The controller 13b, 23b rotates the polarization direction of the outgoing light of the optical transmitter 11, 21 by driving the rotation mechanism 15, 15 based on the light output detected by the photodetector 122, 222.

In this case, the controller 13b, 23b rotates the polarization direction of the outgoing light of the optical transmitter 11, 21 by driving the rotation mechanism 15, 15 so that the value of the light output detected by the photodetector 122, 222 falls within a range of ±10% of the light output maximum value.

That is, the fact that the light output detected by the photodetector 122, 222 falls within a range of ±10% of the light output maximum value indicates that the communication efficiency can be approached maximization. Thus, by rotating the polarization direction of the outgoing light of the optical transmitter 11, 21, it is possible to maximize the communication efficiency.

(EXAMPLE 4)

FIG. 4 is a configuration block diagram of an underwater optical communication device (a first underwater optical communication device 1c and a second underwater optical communication device 2c) of Example 4. In Example 4, in addition to the configuration of the underwater optical communication device of Example 1, the optical transmitter 11c of the first underwater optical communication device 1c and the optical transmitter 21c of the second underwater optical communication device 2c are each further provided with a polarization-holding fiber 111, 211.

Furthermore, the first underwater optical communication device 1c and the second underwater optical communication device 2c are each provided with a rotation mechanism (a third rotation mechanism) 16, 16 for rotating the polarization-holding fiber 111, 211.

The controller 13c, 23c rotates the polarization direction of the outgoing light of the polarization-holding fiber 111, 211 by driving the rotation mechanism 16, 16 based on the light output detected by the photodetector 122, 222.

In this case, the controller 13c, 23c rotates the polarization direction of the outgoing light of the polarization-holding fiber 111, 211 by driving the rotation mechanism 16, 16 so that the value of the light output detected by the photodetector 122, 222 falls within a range of ±10% of the light output maximum value.

That is, the fact that the light output detected by the photodetector 122, 222 falls within a range of ±10% of the light output maximum value indicates that the communication efficiency can be approached maximization. Thus, by rotating the polarization direction of the outgoing light of the optical transmitter 11c, 21c, it is possible to maximize the communication efficiency.

(OTHER EXAMPLES)

As other Examples, the underwater optical communication device of Example 2 (FIG. 2) may be combined with the underwater optical communication device of Example 3 (FIG. 3) or the underwater optical communication device of Example 4 (FIG. 4).

For example, in the case of combining the underwater optical communication device (FIG. 2) of Example 2 and the underwater optical communication device (FIG. 3) of Example 3, in addition to the configuration of the underwater optical communication device configuration of Example 1, the first underwater optical communication device is further provided with the controller 13a, 13b, the rotation mechanism 14, and the rotation mechanism 15. Further, in addition to the configuration of underwater optical communication device of Example 1, the second underwater optical communication device is provided with the controller 23a, 23b, the rotation mechanism 14, and the rotation mechanism 15.
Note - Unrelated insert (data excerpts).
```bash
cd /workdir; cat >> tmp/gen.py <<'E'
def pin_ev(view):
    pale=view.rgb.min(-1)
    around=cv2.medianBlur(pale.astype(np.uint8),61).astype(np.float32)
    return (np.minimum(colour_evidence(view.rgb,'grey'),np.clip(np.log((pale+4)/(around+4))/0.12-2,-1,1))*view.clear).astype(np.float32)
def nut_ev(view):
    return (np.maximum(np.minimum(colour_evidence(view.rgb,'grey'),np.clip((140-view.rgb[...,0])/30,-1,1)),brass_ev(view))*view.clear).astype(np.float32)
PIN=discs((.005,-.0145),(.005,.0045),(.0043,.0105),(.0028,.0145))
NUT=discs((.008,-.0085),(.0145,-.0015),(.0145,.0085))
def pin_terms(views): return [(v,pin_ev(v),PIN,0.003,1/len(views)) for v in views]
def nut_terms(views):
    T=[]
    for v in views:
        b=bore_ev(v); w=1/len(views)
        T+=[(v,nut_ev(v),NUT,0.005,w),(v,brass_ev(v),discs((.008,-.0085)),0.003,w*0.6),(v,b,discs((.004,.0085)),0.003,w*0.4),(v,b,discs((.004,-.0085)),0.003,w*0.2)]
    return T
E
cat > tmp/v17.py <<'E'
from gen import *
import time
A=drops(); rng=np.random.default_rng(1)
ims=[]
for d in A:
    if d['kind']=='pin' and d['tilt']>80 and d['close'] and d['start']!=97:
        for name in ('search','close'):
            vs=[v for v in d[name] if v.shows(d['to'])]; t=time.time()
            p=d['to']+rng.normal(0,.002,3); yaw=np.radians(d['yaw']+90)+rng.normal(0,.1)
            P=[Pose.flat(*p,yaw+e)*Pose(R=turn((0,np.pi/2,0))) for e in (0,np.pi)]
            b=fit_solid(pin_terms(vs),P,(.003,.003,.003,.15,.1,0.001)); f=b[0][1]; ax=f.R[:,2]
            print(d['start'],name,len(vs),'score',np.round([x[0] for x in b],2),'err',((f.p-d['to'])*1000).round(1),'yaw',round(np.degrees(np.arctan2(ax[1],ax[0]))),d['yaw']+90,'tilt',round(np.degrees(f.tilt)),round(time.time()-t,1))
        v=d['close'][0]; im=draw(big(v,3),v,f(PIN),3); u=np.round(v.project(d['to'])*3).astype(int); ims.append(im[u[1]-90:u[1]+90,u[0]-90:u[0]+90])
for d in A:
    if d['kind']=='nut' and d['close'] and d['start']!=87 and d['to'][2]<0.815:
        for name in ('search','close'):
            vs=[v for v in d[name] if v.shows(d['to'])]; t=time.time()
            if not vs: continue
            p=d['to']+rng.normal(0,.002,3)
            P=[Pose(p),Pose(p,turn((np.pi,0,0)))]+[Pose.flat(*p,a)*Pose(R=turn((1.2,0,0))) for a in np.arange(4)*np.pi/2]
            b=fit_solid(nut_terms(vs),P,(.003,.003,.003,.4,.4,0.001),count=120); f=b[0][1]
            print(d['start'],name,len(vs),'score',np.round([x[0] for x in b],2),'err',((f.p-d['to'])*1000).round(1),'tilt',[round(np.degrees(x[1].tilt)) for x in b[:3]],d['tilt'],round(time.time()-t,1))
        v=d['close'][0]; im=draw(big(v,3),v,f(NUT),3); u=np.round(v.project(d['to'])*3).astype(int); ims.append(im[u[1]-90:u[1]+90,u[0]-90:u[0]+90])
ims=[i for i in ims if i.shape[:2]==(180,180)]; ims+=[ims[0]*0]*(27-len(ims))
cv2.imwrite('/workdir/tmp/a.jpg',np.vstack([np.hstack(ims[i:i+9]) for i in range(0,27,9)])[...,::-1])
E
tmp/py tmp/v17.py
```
In this case, in the first underwater communication device, before the optical transmitter 21 emits the laser light, the controller 13a rotates the polarizing plate 121 (see FIG. 2) by driving the rotation mechanism 14 based on the light output detected by the photodetector 122.

For example, the controller 13a rotates the polarizing plate 121 by driving the rotation mechanism 14 so that the value of the light output detected by the photodetector 122 falls within a range of ±10% of the light output minimum value.

Similarly, in the second underwater communication device, before the optical transmitter 11 emits the laser light, the controller 23a rotates the polarizing plate 221 (see FIG. 2) by driving the rotation mechanism 14 based on the light output detected by the photodetector 222.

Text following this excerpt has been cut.